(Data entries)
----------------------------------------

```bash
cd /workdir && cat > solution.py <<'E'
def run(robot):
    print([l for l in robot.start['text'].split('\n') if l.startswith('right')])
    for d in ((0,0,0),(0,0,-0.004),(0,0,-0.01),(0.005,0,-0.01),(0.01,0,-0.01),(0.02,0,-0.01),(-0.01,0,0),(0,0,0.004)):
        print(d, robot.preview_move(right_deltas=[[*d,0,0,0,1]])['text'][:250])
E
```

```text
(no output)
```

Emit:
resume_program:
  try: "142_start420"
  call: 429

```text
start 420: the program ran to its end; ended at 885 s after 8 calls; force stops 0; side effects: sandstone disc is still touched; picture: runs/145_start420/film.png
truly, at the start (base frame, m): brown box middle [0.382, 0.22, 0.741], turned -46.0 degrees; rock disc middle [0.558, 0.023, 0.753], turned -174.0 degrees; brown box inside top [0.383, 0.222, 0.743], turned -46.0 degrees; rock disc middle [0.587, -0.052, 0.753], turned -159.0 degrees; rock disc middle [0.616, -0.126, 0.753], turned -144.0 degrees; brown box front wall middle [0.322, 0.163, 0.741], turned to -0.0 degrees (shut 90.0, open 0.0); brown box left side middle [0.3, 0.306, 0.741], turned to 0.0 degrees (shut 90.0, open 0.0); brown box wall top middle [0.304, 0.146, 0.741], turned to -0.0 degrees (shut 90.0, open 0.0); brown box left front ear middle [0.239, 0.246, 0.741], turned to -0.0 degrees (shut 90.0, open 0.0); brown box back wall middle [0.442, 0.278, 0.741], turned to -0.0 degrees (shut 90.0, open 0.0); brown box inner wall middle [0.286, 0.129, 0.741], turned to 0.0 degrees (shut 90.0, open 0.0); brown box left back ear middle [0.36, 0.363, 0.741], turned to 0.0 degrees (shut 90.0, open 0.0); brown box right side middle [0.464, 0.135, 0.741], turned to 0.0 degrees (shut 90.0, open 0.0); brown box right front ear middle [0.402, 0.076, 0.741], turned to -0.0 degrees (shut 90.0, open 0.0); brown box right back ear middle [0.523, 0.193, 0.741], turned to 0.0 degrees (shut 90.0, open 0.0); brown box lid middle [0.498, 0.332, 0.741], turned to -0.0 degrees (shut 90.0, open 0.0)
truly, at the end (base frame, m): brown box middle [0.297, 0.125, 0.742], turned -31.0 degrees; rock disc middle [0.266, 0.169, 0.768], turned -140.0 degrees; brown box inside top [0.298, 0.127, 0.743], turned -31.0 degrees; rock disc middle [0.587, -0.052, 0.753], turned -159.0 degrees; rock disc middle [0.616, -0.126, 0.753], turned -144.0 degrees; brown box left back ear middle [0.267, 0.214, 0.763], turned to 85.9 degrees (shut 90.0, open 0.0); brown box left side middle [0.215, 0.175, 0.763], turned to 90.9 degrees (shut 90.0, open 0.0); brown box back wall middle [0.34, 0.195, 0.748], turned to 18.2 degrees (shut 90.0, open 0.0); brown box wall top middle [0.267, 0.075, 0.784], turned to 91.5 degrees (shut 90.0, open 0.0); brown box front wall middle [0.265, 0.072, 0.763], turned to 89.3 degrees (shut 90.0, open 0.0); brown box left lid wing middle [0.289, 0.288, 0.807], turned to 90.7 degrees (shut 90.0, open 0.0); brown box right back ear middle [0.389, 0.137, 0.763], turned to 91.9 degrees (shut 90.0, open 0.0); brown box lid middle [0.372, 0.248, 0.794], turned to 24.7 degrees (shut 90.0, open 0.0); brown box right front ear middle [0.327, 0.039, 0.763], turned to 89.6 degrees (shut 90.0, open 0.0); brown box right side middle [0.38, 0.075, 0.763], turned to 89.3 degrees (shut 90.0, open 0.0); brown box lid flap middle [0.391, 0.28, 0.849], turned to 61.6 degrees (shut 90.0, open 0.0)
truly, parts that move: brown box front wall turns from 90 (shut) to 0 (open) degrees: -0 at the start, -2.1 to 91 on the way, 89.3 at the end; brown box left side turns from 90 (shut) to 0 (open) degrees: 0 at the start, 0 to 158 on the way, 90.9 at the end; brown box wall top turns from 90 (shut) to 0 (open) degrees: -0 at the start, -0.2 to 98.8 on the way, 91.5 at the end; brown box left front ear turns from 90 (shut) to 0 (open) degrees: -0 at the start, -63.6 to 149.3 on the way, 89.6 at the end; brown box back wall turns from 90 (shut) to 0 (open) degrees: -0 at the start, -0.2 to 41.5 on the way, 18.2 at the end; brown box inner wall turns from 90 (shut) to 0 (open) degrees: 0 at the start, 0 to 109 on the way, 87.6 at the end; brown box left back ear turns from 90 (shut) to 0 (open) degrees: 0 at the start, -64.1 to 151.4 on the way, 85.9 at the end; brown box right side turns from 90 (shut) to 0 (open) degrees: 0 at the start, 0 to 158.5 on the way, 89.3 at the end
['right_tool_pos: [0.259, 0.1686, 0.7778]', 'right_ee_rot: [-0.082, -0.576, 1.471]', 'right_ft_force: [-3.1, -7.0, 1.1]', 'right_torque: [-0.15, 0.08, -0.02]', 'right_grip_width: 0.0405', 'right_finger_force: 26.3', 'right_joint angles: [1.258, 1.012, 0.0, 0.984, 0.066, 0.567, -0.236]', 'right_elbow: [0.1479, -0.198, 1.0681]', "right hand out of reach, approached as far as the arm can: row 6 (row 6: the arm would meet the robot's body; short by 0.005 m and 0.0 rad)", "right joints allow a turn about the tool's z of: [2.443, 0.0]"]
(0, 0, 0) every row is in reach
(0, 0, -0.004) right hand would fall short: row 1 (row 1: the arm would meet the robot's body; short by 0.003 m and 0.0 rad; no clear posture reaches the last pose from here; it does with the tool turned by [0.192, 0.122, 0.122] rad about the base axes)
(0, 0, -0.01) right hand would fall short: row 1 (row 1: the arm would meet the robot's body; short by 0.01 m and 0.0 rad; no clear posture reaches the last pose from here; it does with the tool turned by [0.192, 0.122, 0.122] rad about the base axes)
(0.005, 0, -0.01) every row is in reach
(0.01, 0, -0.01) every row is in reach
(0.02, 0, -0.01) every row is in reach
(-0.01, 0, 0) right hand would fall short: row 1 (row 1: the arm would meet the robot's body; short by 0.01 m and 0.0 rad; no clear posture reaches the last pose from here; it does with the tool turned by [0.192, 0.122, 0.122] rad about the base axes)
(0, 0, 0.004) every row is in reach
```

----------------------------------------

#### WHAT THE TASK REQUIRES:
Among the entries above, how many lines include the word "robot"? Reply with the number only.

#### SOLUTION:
7